All You Have to Decide Is What: The Lynching of Howard Wash and the Truth Jim Crow Buried


Detailed Breakdown:


1. Introduction & The Weight of the Title

“All You Have to Decide Is What…”

This line sets the emotional and philosophical tone of the piece. It implies agency—but only for some. Under Jim Crow, Black people like Howard Wash were not afforded choices; their paths were shaped by a system designed to contain, control, and kill. The title plays on that illusion of choice to highlight the powerlessness of Black people under white supremacy.


2. Background: Born in the Shadows of Slavery (1895 Mississippi)

Howard Wash was born roughly 30 years after emancipation, but his life bore the scars of a country that never truly freed Black people. We don’t know who his parents were—a generational erasure common for African Americans in the South.

The post-slavery Southern landscape was defined by:

  • Sharecropping and peonage, which replaced slavery with new economic chains.
  • Racial terror and white supremacy, institutionalized by Jim Crow laws.
  • Limited rights, constant surveillance, and violent enforcement of the racial hierarchy.

3. The 1940 Census and Plantation Life

By 1940, Howard, then 48, lived with his wife Louise and eight children in a 2-room shack on the Wellborn Dairy Farm Plantation in Lawrence, Mississippi.

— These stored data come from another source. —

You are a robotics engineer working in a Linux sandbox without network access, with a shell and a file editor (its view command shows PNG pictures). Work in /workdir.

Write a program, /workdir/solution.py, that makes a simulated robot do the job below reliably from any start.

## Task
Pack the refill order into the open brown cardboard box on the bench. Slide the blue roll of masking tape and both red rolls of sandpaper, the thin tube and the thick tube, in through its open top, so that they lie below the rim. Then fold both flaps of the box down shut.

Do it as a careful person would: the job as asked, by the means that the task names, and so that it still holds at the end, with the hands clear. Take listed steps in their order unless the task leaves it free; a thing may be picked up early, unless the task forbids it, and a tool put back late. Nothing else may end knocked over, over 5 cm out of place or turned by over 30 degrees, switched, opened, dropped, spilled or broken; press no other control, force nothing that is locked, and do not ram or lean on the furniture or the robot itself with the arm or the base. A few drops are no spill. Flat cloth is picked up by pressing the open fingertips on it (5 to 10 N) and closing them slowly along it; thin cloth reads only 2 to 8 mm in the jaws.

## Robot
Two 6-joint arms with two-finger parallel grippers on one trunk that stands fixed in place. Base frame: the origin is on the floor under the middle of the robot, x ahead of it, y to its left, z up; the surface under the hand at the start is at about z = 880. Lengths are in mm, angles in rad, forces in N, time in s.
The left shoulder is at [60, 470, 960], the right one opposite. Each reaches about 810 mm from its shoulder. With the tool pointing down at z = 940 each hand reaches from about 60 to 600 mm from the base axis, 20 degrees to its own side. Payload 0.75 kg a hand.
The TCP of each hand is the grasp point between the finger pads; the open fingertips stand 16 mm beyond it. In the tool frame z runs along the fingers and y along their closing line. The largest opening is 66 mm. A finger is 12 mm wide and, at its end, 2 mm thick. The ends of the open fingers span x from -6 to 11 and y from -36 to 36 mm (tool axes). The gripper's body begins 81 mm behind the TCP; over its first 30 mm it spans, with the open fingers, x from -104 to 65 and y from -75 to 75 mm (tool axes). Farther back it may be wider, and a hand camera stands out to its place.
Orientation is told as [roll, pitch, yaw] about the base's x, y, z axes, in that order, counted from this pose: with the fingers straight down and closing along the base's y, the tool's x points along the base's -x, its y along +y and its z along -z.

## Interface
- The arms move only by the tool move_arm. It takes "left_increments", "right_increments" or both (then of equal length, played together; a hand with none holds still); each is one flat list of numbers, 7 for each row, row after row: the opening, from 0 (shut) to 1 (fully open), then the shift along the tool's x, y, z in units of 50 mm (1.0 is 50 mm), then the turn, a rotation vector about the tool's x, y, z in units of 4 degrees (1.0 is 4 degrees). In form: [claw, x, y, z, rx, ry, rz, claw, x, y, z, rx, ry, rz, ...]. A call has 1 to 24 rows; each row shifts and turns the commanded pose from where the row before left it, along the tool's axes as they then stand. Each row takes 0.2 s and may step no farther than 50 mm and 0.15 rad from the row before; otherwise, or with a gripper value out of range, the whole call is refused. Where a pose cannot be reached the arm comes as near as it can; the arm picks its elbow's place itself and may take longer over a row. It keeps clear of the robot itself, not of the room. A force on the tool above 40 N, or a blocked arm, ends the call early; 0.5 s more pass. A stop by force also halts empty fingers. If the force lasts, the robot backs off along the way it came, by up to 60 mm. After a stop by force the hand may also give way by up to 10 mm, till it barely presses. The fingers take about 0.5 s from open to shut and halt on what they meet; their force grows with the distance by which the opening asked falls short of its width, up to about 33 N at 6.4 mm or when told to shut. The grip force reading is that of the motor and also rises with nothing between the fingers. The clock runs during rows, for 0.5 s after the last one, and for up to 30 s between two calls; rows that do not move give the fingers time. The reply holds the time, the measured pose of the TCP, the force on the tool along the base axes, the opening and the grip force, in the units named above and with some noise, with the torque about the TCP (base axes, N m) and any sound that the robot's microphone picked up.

  • Howard worked as a livestock overseer (a position with minimal authority).
  • Louise was a maid—a position rooted in servitude.
  • Their living conditions reflect systemic poverty and the reality of Black family life under economic subjugation.

Despite his hard work, Howard was despised by his boss, Clint Wellborn, for reasons we can only speculate—likely because Howard was perceived as a man with pride, not deference.


4. May 18, 1942: A Fight, A Defense, A Death

The fatal encounter was not premeditated; it was self-defense. Clint Wellborn called Howard to the barn, possibly intending confrontation.

  • A fight broke out, likely after Clint attempted to hit Howard with a shovel.
  • Howard defended himself with milk buckets, and in the scuffle, Clint was fatally wounded.
  • Clint’s bitten finger suggests a desperate, hand-to-hand struggle.

Howard fled—not because he was guilty—but because he knew what was coming. In Mississippi, self-defense did not apply to Black men defending themselves against white men.


5. Capture, Trial, and the Limits of Truth

Howard was arrested weeks later in Poplarville, 70 miles away. His statement to police was clear: he had no intention of killing Clint, but he had to protect himself.

At trial:

  • Clint’s daughter testified to hearing a struggle.
  • Howard testified, calmly, courageously, presenting the truth.

But under Jim Crow, truth was irrelevant if a Black man stood accused and a white man lay dead.
The all-white jury convicted Howard, but couldn’t agree on the death penalty—a small act of restraint.


6. The Lynching: October 16, 1942

Within seven hours of sentencing, a mob of over 100 white men organized at a general store, stormed the county jail, and lynched Howard Wash.

  • The sheriff tried to stop them. He failed.
  • Howard was beaten, denied dignity, and taken shoeless to the Wellborn property.
  • They hung him from the Welborn Bridge—a symbolic act of vengeance and racial domination.

The death certificate listed his cause of death plainly: “lynched by mob.”


7. The Brutality of Jim Crow

Howard Wash’s story is not just personal—it’s historical.

  • Jim Crow was not only about segregation, but racial control enforced by terror.
  • Lynching was a tool of both punishment and performance—public spectacle and private warning.
  • His truth meant nothing in a system built to erase the humanity of Black people.

The line, “He won, but he lost,” captures the cruel paradox: even survival, even truth, even justice could cost you your life.


8. The Power of the Image and the Memory

The author notes an image of Howard hanging from the bridge exists. It is too graphic to show, but it exists to prove he existed—that this isn’t folklore. It’s history. Documented. Deliberate.

We are urged to see him not as a statistic, but as:

  • A father.
  • A husband.
  • A Black man who had the right to live.

9. Closing Message: The Importance of Witness

“If you’re uncomfortable hearing it, imagine living it.”

This story forces discomfort. It is meant to disturb, to challenge silence, to demand accountability.

We tell Howard Wash’s story:

  • Because it is true.
  • Because it was buried.
  • Because silence lets history repeat.

Themes:

  • Racial injustice and systemic oppression.
  • The erasure and denial of Black humanity.
  • Truth vs. power under Jim Crow.
  • Lynching as social control.
  • The importance of remembering and telling these stories.

Perspective:

As a historical narrative, this is an essential American story. It calls on us not just to acknowledge the past but to reflect on the present—what systems of power still exist that deny truth, dignity, or justice?

Howard Wash’s story is not unique—and that is precisely why it must be told, retold, and never forgotten.